Mars 1930. Financé par Charles de Noailles, Luis Buñuel vient d’entamer le tournage de son premier long-métrage, L’âge d’or, un des premiers films du cinéma parlant. Son mécène, qui vient assister à une journée de tournage aux studios de Billancourt, n’a jamais pris connaissance du script. Il sera d’autant plus surpris lors de la première projection par son caractère subversif. Deux ans après la publication du premier volet de ce diptyque, Luca Erbetta et Lancelot Hamelin concluent brillamment un récit aussi ambitieux qu’original.

Après le succès d’Un chien andalou, co-écrit avec Salvador Dali, les deux hommes se remettent ensemble à l’ouvrage mais Buñuel se brouille très vite (et définitivement) avec le peintre catalan et réécrit seul le scénario de L’âge d’or. De son côté, Jean Cocteau, également soutenu par Charles et Marie-Laure de Noailles, entreprend la réalisation de son premier film, Le sang d’un poète qu’il aurait voulu sous forme d’un film d’animation plutôt qu’avec des personnages réels.

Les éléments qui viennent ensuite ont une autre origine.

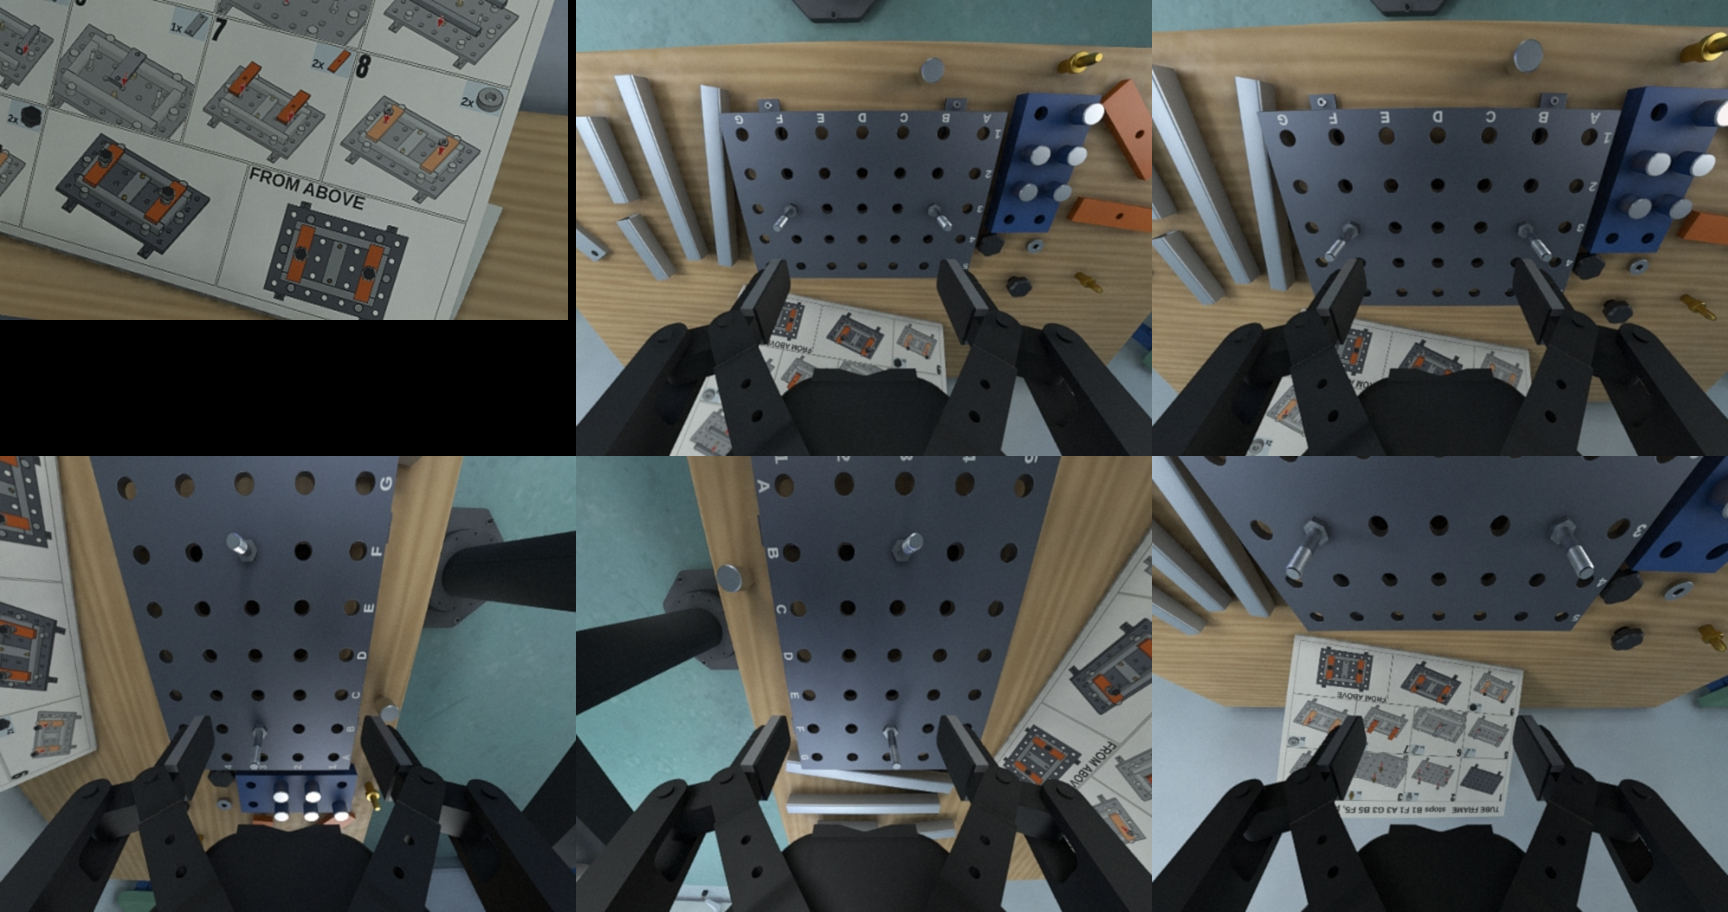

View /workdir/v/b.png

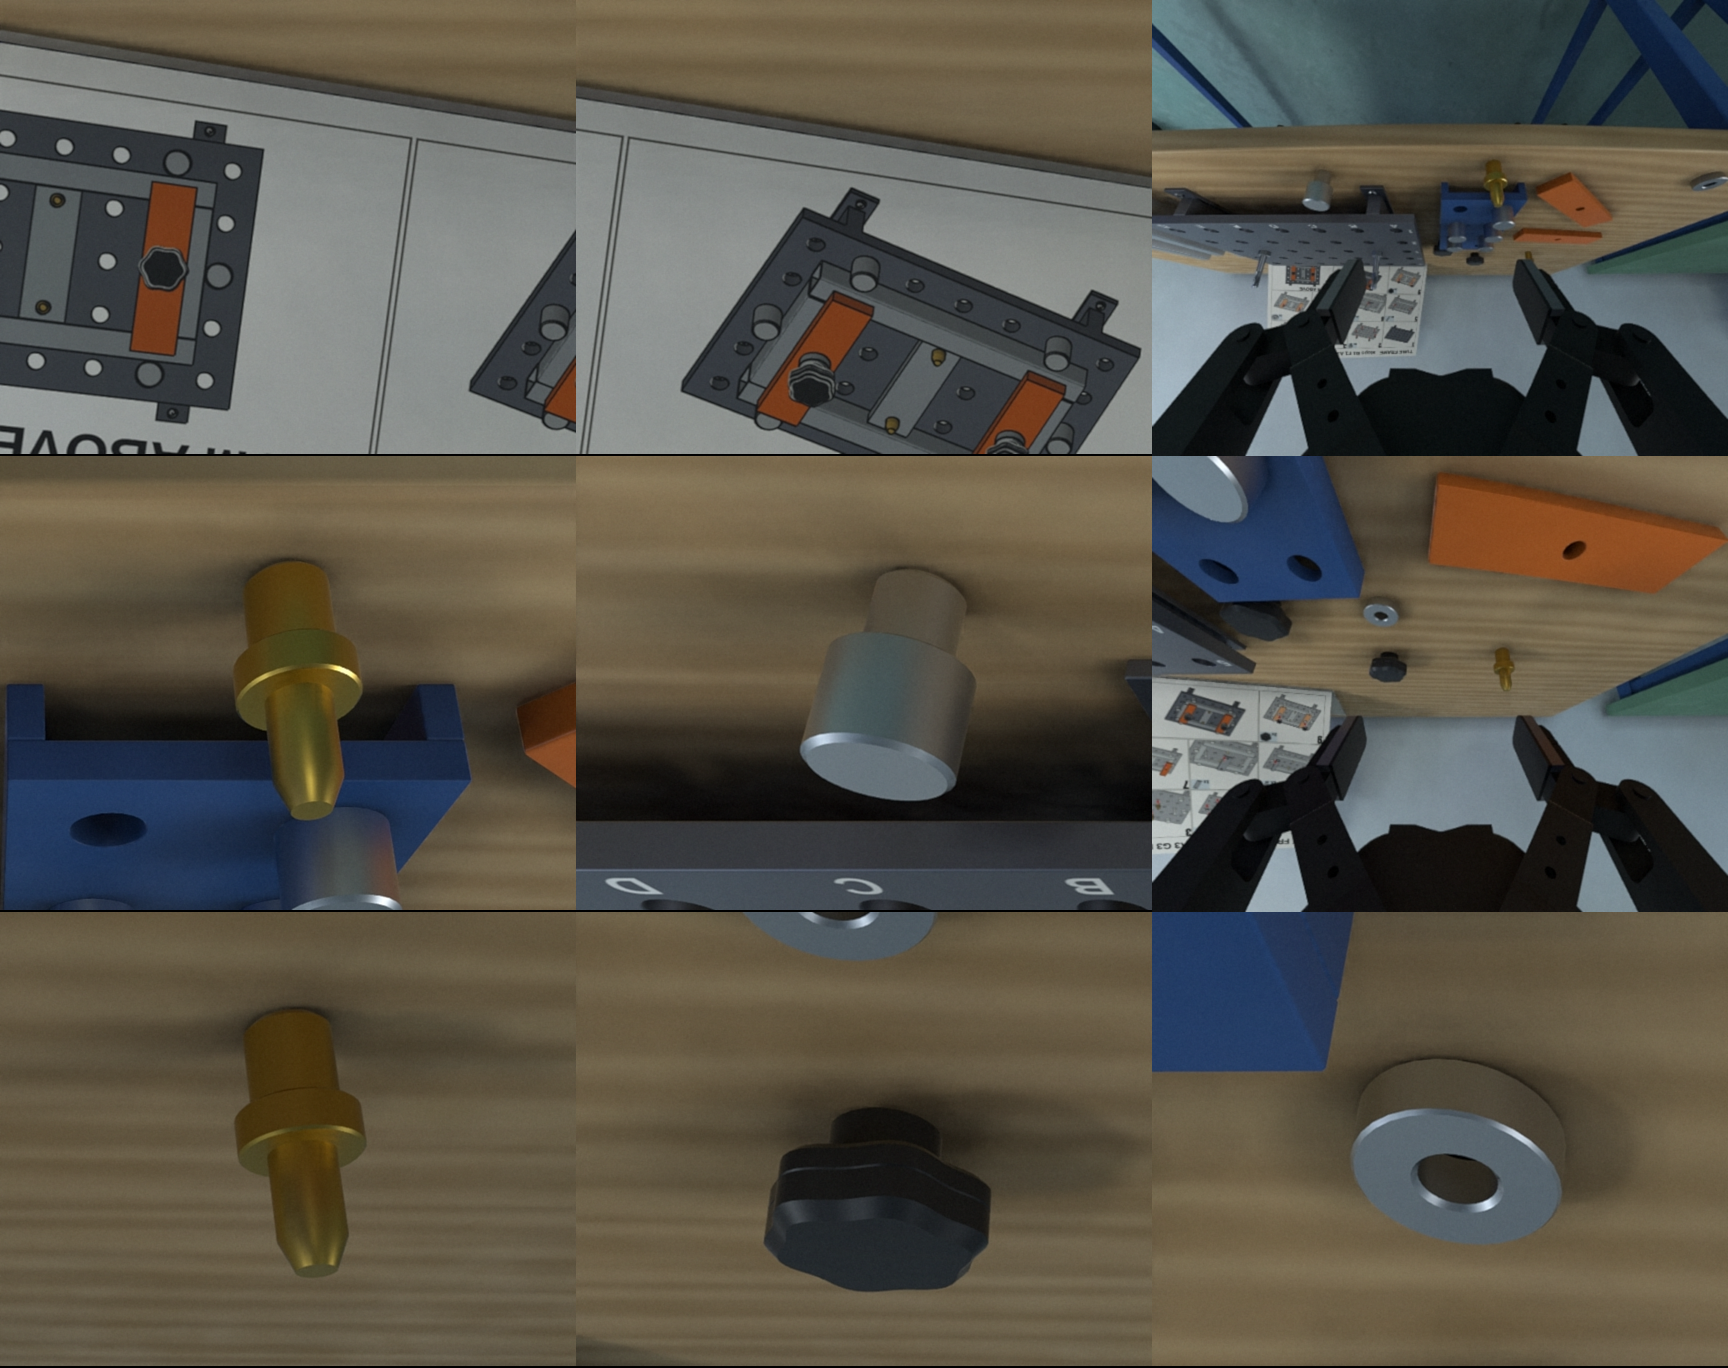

Lancelot Hamelin nous faire revivre toute l’ambiance de cette époque sans lésiner sur les détails pour rendre son récit aussi crédible que possible, démythifiant au passage la galerie des célébrités de ce milieu particulièrement huppé de la scène parisienne avec ses toutes frasques et autres « secrets d’alcôve ». La plupart des personnages qui s’agitent dans ce microcosme ne suscite guère d’empathie dans ses attitudes et ses agissements. Il y règne un climat d’antisémitisme et d’anticommunisme sans fard qui préfigure tous les événements à venir.

Luca Erbetta a consacré quatre années de travail à la réalisation de ce diptyque mené de bout en bout avec une maîtrise graphique exceptionnelle en couleur directe avec un luxe de détails et une précision quasi cinématographique. La lecture du premier volet est bien sûr indispensable pour une bonne compréhension de ce récit exceptionnel. On aurait tort de s’en priver.